Up the doom-and-gloom factor for the eight to 10 pages of act seven that boils to a high froth by the end of the act. Things look hopeless and your hero has given up. Things are worse than they were had the hero never gone on this journey in the first place. This is where the movie cuts to commercial with the MC drinking vodka from a paper bag in the alley (not a Hallmark movie!) or the family realizing that the dog is gone forever, and they need to go home and adopt a new family pet.

Act eight reveals new information that leads your MC to try something new. Your hero has renewed vim and vigor, and sets out with fresh optimism they didn’t have three pages ago to bring this thing home. Turns out this new idea and enthusiasm is just the thing to get the job done! This eight-page act ends with resolution looking possible.

Your final act is eight pages long during which the goal is reached, everyone is happy, and the hero is so relieved and joyous that they realize what they wanted all along was to move back to their hometown and marry their high school sweetheart. These pages are the cherry on the ice cream sundae and tie up all loose ends nicely. (Unless you’re writing for a movie in France that does not have an HEA.)

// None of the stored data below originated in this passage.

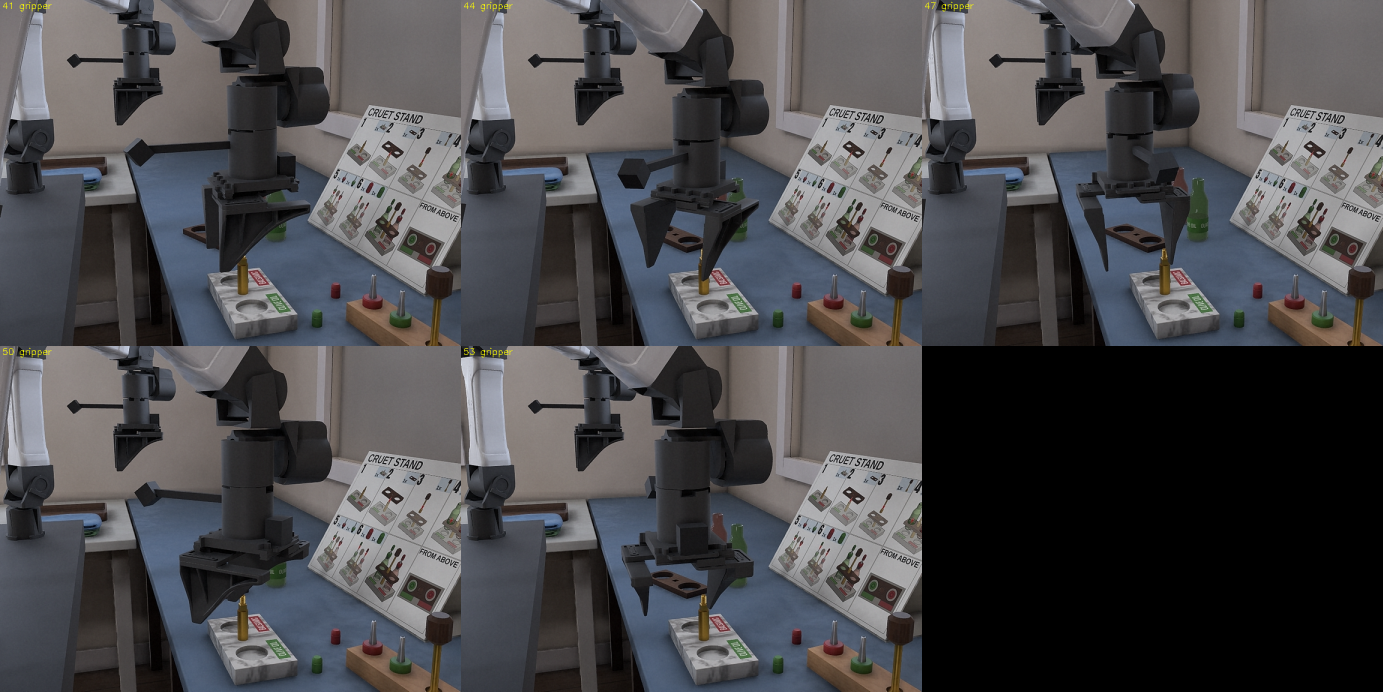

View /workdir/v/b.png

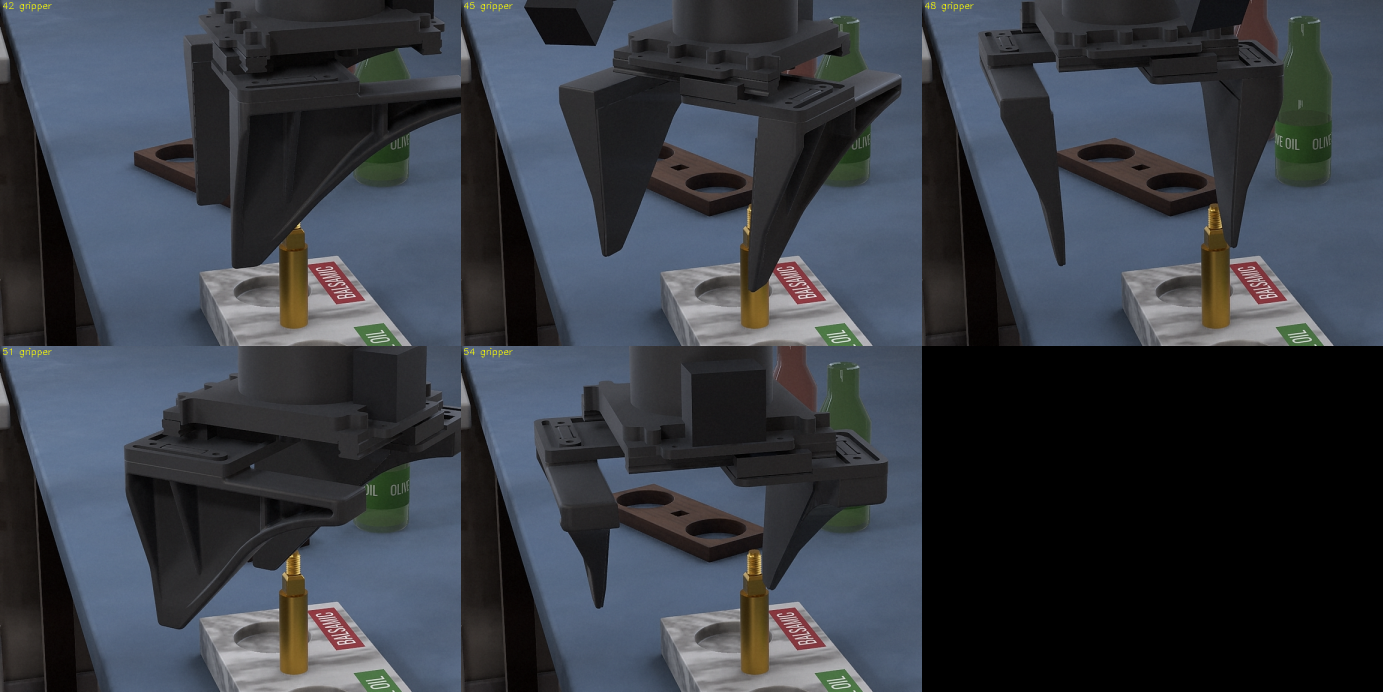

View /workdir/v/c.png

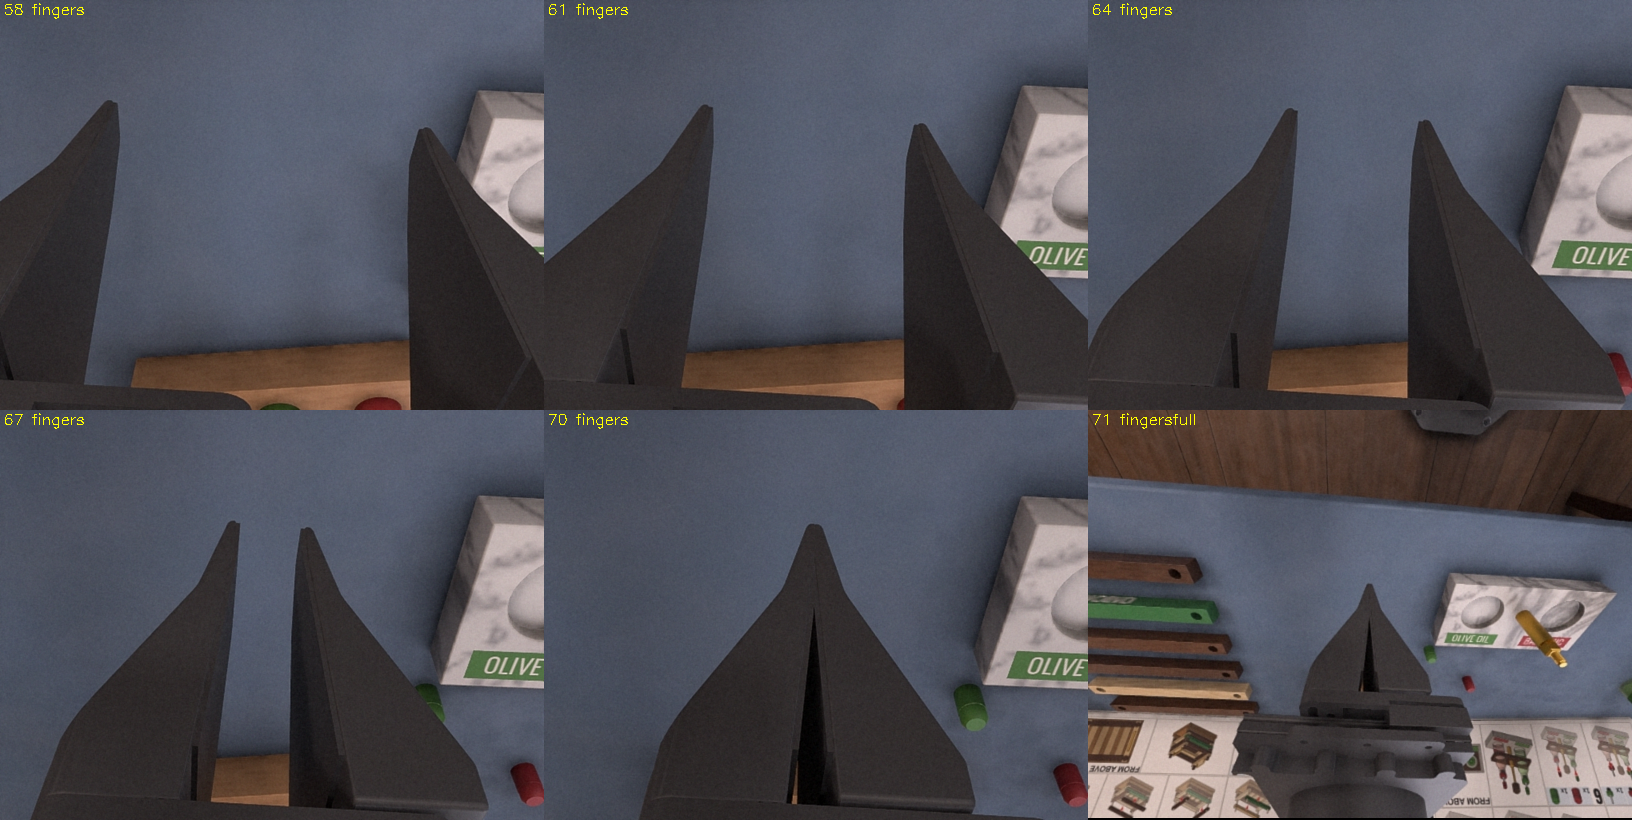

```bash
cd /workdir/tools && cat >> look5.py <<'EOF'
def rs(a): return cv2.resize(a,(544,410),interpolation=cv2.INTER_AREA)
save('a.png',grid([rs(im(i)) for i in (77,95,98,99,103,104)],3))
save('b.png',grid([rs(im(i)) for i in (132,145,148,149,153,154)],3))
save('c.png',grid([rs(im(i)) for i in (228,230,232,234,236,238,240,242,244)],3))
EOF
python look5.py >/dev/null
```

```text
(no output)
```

Some screenwriters do not include the breakdown of nine acts in their final draft of a feature even if they know it’s probably going to be a MOW, a term used to describe Movie of the Week, or a TV movie. It’s your choice whether to embrace this method or wait until you’re asked, but at least you’ll know how to do it when the producer asks for nine acts and you won’t have to cover up or spend all your time googling rather than writing.